Boardman River Dam-Removal Project Moving ForwardJuly 16th, 2013
MUCC supports the removal of Sabin, Boardman, and Brown Bridge Dams by the DNR as planned and the return of the Boardman River to a free-flowing condition, via a policy resolution from MUCC’s 2011 Annual Convention.
Story and pictures from the Michigan Department of Natural Resources (DNR) series, “Showcasing the DNR“.
Like many rivers across Michigan – and the world, for that matter – the Boardman River has been dammed at a number of places over the years. The Department of Natural Resources has been working with other entities to remove or modify those dams to restore the Boardman, which flows through Grand Traverse and Kalkaska counties, to a more natural state.
The Boardman River project is the most comprehensive dam-removal and watershed-restoration effort in Michigan’s history and represents a model for how diverse organizations can collaborate effectively to work through complex issues that span multiple jurisdictional boundaries. The project actively engages local, state, federal and tribal units of government, as well as non-profit environmental groups, educational institutions, stakeholders and the general public.
Four dams, all within 20 miles of the mouth of the Boardman, where it empties into West Grand Traverse Bay, came into focus for this project. Union Street Dam is about a mile upstream from the river mouth. Five miles further upstream sits Sabin Dam. Another mile upstream is Boardman Dam. And 12 miles upstream from there used to be Brown Bridge Dam, built in 1921 and placed into service in 1922, which has been removed.
“The project began in 2005, when the owners of the dams wanted to assess all of them for their environmental, social and economic pros and cons,” explained DNR Lake Michigan Basin coordinator Todd Kalish. “In 2009, the owners of the dams — Grand Traverse County, which owns Sabin and Boardman dams, and the city of Traverse City, which owns Union and Brown Bridge dams – decided to remove the dams for a variety of reasons.”
Economics was a major factor. The dams were all in need of repair for safety reasons, and using the dams to generate hydropower was not economically feasible, Kalish said.
“Over 30 years, the projected revenue from hydropower would be around $8 million,” he said. “But the projected cost of repair and maintenance would have been $16 million — twice as much.”
The benefits of removal are well-documented, Kalish said. Not only would the removal allow fish passage up and down the system, but it would enhance the cold-water fish community in what had been a cold-water system.
“Not just trout, but aquatic insects, sculpins, those sorts of things,” Kalish said.
There are additional benefits, too, Kalish said. The area that was previously under impounded water would provide wetland and upland habitat. And the impounded water supported warm-water fish – bass, pike, etc., — that predate trout. Dams prevent the natural movement of sediment and woody debris downstream and discharge unnaturally warm water into the river. And the zebra mussels that became established in the impounded water wouldn’t have been there without the dams.
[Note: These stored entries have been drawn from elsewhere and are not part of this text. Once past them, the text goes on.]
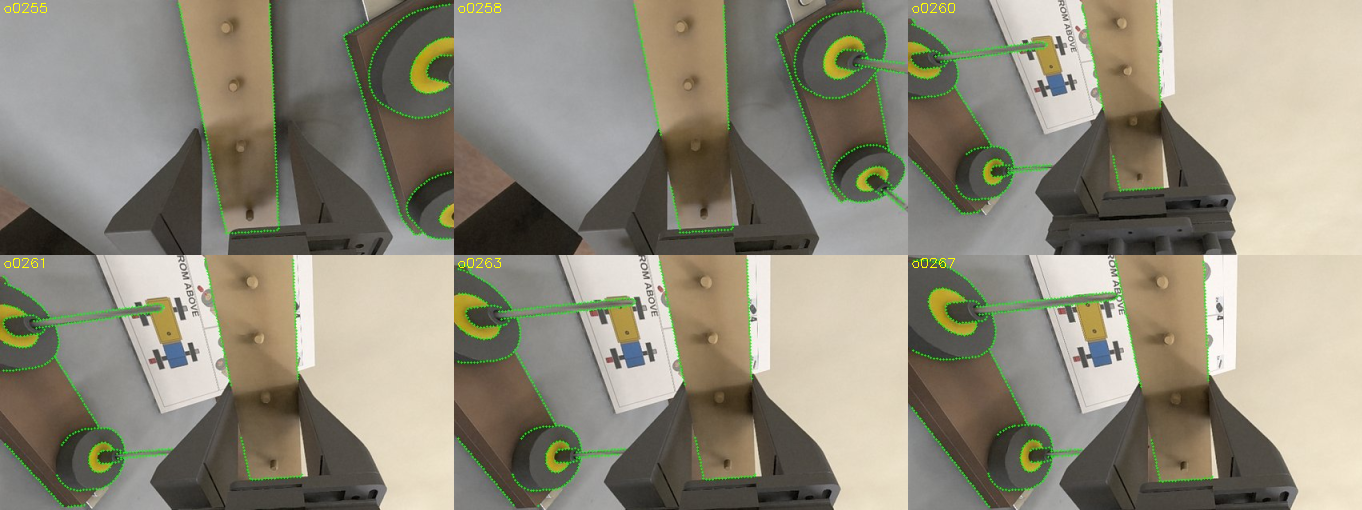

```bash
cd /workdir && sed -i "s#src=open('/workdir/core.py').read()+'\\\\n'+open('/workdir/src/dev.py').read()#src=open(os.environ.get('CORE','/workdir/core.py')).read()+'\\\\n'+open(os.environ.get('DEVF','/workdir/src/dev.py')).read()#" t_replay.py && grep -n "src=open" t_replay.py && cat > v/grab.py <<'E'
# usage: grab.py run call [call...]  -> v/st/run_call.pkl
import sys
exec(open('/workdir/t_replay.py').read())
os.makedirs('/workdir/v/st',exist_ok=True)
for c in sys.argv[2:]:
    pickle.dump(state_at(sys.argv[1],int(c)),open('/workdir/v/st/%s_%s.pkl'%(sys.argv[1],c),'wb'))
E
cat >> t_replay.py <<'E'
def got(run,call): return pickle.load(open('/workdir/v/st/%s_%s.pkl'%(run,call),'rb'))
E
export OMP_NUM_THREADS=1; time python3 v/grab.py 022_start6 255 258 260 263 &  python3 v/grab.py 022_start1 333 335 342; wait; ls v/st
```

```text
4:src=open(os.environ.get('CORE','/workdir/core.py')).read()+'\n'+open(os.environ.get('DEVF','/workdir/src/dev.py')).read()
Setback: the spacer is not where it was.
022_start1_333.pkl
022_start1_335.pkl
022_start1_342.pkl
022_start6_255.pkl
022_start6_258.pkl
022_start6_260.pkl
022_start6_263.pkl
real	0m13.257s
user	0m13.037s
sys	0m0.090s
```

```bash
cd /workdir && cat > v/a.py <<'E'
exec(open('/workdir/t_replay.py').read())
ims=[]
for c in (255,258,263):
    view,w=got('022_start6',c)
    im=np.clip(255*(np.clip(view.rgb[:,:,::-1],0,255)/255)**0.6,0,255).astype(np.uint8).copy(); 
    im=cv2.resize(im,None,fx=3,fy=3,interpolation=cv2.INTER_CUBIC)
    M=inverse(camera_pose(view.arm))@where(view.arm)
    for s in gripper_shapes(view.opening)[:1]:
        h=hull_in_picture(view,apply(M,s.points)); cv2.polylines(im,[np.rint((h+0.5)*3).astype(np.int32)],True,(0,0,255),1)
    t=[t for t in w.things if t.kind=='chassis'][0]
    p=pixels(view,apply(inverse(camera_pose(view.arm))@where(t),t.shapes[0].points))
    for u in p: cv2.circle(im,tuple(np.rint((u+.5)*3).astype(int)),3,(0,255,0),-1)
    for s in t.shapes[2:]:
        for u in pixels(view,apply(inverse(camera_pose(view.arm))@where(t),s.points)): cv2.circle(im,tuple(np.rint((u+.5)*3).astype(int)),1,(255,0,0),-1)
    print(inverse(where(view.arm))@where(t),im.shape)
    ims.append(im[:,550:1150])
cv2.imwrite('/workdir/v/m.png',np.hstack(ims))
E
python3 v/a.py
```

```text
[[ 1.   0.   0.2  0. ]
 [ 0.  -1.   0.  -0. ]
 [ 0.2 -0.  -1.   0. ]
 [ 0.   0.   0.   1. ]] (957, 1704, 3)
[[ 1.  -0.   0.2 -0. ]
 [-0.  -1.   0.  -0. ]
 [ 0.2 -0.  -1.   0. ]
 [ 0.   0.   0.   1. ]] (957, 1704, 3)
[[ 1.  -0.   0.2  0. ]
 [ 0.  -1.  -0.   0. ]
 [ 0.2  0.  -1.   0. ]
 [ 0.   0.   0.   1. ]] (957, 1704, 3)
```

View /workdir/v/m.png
“The Brown Bridge Dam is completely gone,” Kalish said. “The cost of removal was about $4.4 million.
“The 200-acre Brown Bridge impoundment now has a more diverse environment – high-quality river, fast-moving water, gravel and lots of insects. The benefits of the dam removal greatly exceed just fish.”
The dam removal has resulted in restoring a mile and a half of trout stream and reconnected the stream to another 145 miles of streams. The project team is working to put in woody structure in the restored channel above the old Brown Bridge site and is monitoring the vegetation in the flood plain to make sure invasive species do not become established.
The project is now in a period of study, Kalish said. Ultimately Boardman and Sabin dams will be removed and Union Street Dam will be modified.
“Union Street Dam currently acts as lamprey barrier,” Kalish said. “We want to keep exotic invasive species out of the watershed, but we want the capacity to pass species that are beneficial. Currently, it has a fish-passage structure, but it only allows fish with strong jumping ability – such as Chinook salmon and steelhead – to pass. But we’d like to have the capacity to pass other species as well – brown trout, walleye, sturgeon, Great Lakes muskie – as well as to limit other species. Right now we don’t have that capacity.”
The removal of Boardman Dam includes a bridge that crosses the river at the dam site. Currently, the river crossing is one lane, which restricts traffic on it.
“We’re working with the road commission and the county to enhance that crossing,” Kalish said.
The cost of removing the remaining two dams is estimated at around $12.9 million. Funding will come from a variety of sources: the DNR’s dam management grant program, the Great lakes Restoration Initiative, the Great Lakes Fishery Trust, the National Fish and Wildlife Foundation, the U.S. Fish and Wildlife Service, the Frey Foundation and other sources.
“We don’t anticipate any major construction or de-construction to occur this year, but we expect both next year,” Kalish said. “The current plan is to address Boardman Dam – which is classified as a high hazard-potential dam by the Michigan Department of Environmental Quality – first, then Sabin Dam and do the Union Street Dam construction in conjunction with one or the other.
“We hope to finalize the plan specifications for bridge construction and Boardman Dam removal this year.”